Loyalty to Company Is a Relic of the Past [CEO Interview]
Interview with Cybozu CEO Yoshihisa Aono
Whether it's with friends, family, a significant other, coworkers, or even pets; our social lives revolve around relationships. Living in a community implies having to know how to interact with other members of that community.
One of the most complicated facets of that interaction is loyalty. Just how loyal do we need to be to meet the expectations of each relationship? A friend probably won't mind you having other friends, whereas a significant other, well, it's complicated. Most of these expectations can be managed through open dialogue and communication, but one in particular caught my attention.
Just how loyal do we have to be to our employers?
Most companies have it in their contracts that for a certain number of hours every week, you owe them your complete devotion. Some companies even make you promise to never look elsewhere! But my company, Cybozu, takes the opposite approach. If you want a side job, have a side job, you're entirely free to do so!
To better understand the rationale behind this approach, I sat down with our CEO Yoshihisa Aono, and in this particular interview, I got to play the role of the jealous partner.
Favoring personal interest over conflict of interest
Alex: I was surprised that Cybozu has a policy of allowing everyone to have side jobs. What made you decide that was the way to go?
Aono: I couldn't think of a good reason not to allow side jobs!
The first case I remember was a young employee in their second year who asked if they could take up a part time job as a tennis instructor. My first reaction was to say, "No way! You've only just started working here, you barely know your job, and you want to do something else?!"
But then I stopped myself and realized: We're talking about this person's life! Who knows, they may end up becoming a top-notch tennis coach some day. Who am I to deny them their path to happiness?
So we decided we would give it a try. After that person, many others also asked if they could take on a side job, and our default answer was "yes." Over time, we noticed that the upsides far outweighed the downsides and now it's company policy to allow side jobs.
Alex: Are there any limits? What if I want to do a similar job but freelance, or work for a competitor?
Aono: We don't have a list of exceptions. For example, there's no ironclad rule against one of our developers doing a very similar job for a partner company, or even a competitor. Whether or not a side job is permissible is decided on a case-by-case basis between the employee and their team.
So in practice, what will happen is there will be a conversation. If someone comes and says "I want to develop new applications for this other software company," then their team will ask, "Shouldn't you be doing that for our company?" A discussion will ensue and together they'll reach the decision that makes the most sense.
Alex: Even if that discussion results in the employee leaving the company to pursue something else, that's fine by you?
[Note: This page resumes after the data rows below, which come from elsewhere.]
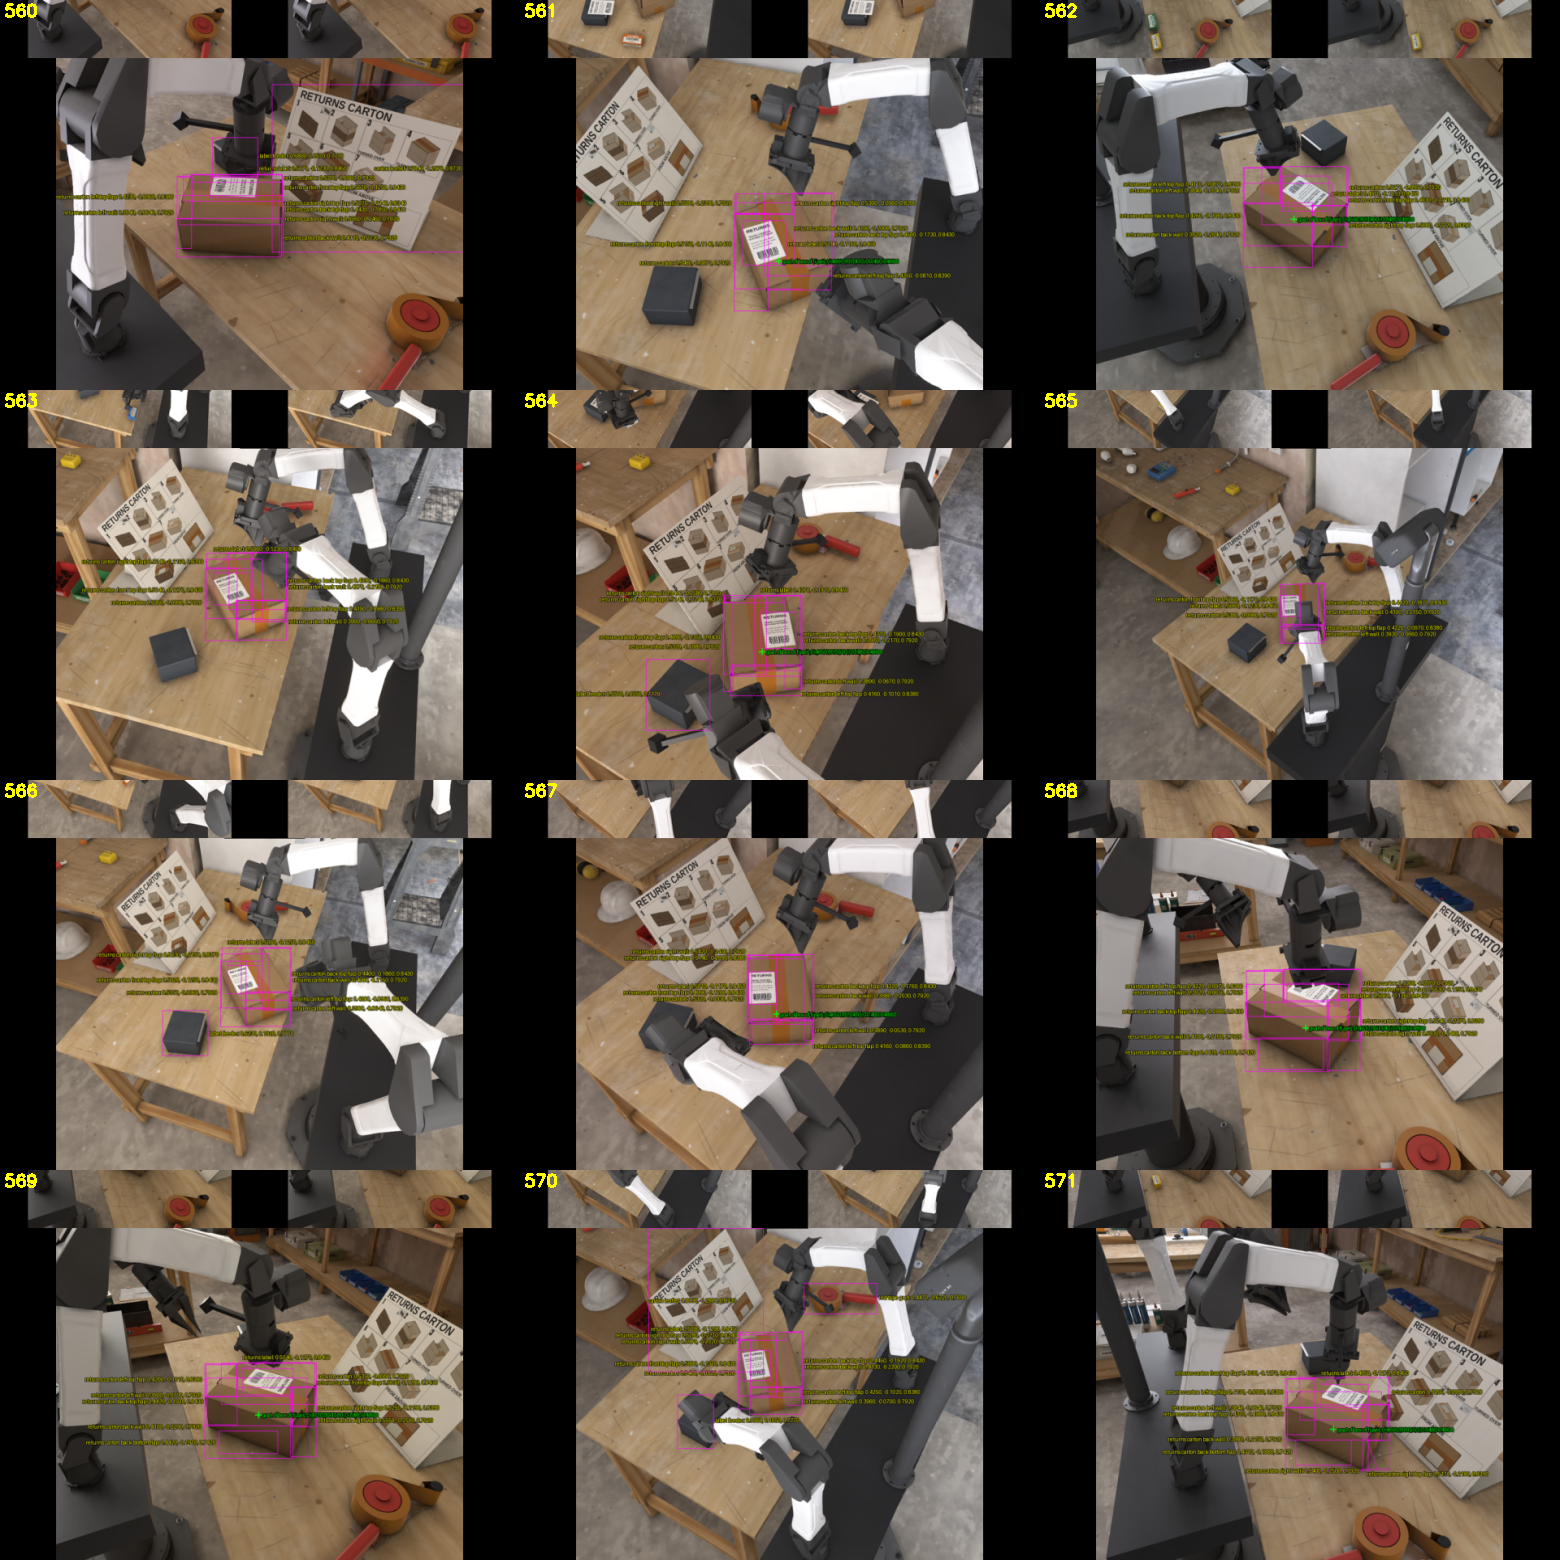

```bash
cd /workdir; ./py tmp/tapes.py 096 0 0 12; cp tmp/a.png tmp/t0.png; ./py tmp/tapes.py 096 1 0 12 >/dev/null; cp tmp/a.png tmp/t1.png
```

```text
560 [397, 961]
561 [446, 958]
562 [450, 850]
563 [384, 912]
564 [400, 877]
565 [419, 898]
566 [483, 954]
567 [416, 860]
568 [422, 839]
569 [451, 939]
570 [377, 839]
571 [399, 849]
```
Aono: Of course! It's their decision, their life. They have the right to pursue happiness and I don't think our company should be getting in the way of that.
Reward contribution, not devotion
Alex: The argument for those who want to have side jobs seems pretty clear, but what about those who want to devote all their energy to Cybozu? Isn't it kind of like wanting a special relationship with a significant other and them responding, "You can cheat on me if you want to"?
Aono: The company itself isn't a person so it's hard to compare. When it comes to your team, well, each person is different. If you want to devote yourself entirely to your team, promising to never leave and always give it your all, that's great! I'm really happy if you have that kind of relationship within our company. If in exchange you want to ask for a raise, go ahead, work it out with your boss.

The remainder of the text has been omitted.